Much as Mahler could not avoid undertaking a highly spiritually quest in his music, not least by subverting classical form with his free integration of popular melodies, Composer-in-Residence Sofia Gubaidulina, whose 80th birthday was celebrated internationally last year, considers writing music not a secular act but “a form of worship,” as she says in a statement. She has also testified in interview that music provided an escape from the politics of the former Soviet Union. Nelsons conducted fellow Latvian violinist Baiba Skride and the City of Birmingham Symphony the following evening in the Russian-Tartar composer´s First Violin Concerto Offertorium, an approximately 35-minute work which opens with the main theme of Bach´s Musical Offering, only to be stripped down and built back note by note. The violin remains trapped in its own quest to win back spiritual direction, as it were, against an orchestra ridden by uncertainty.
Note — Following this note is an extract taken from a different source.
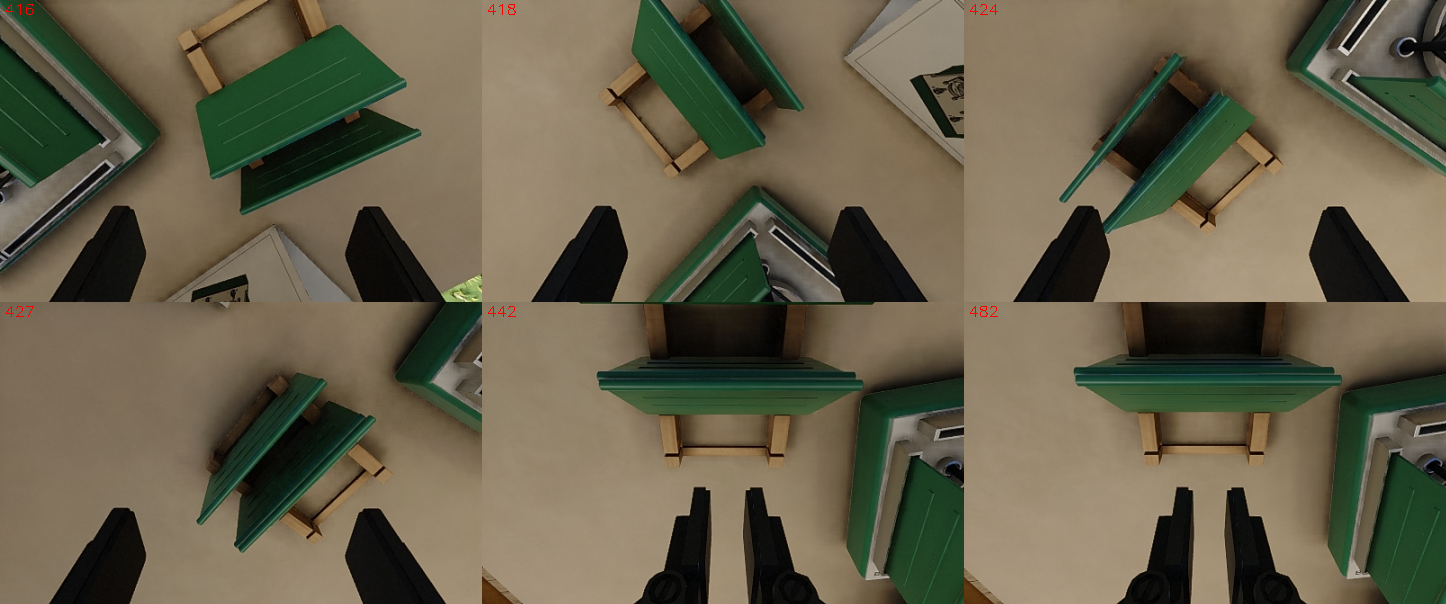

Skride played with humility and elegance throughout high-pitched harmonics and ethereal sketches, while the Birmingham players remained strong and on point under Nelsons. The notion of faith took on a directly political connotation with Shostakovich´s Leningrad Symphony, who famously thematicizes the German occupation of the Russian city in 1941, completed after the composer fled to Moscow. An ironically jovial theme marches on with a nearly farcical stride in the opening movement, while unusually simple harmonies quietly convey resignation and nostalgia before yielding to a tortured, C-major victory. Nelson led the orchestra in a clean, sincere performance that could have nevertheless brooded more under the surface.

Meanwhile, the young musicians of the Lucerne Festival Academy were busy rehearsing a wide range of contemporary repertoire, some with Academy Co-Founder Pierre Boulez, who in his earlier days with the Darmstadt School advocated a complete break with the musical values of the past due to the political horrors of the twentieth century. Yet even he admits in his own way that spirituality can transcend certain human and artistic polarities. “Faith in the broadest sense reveals itself in all music,” he tells the Swiss magazine Musik&Theater. “Whether a composer is conservative or progressive, he maintains his motivation to create art.”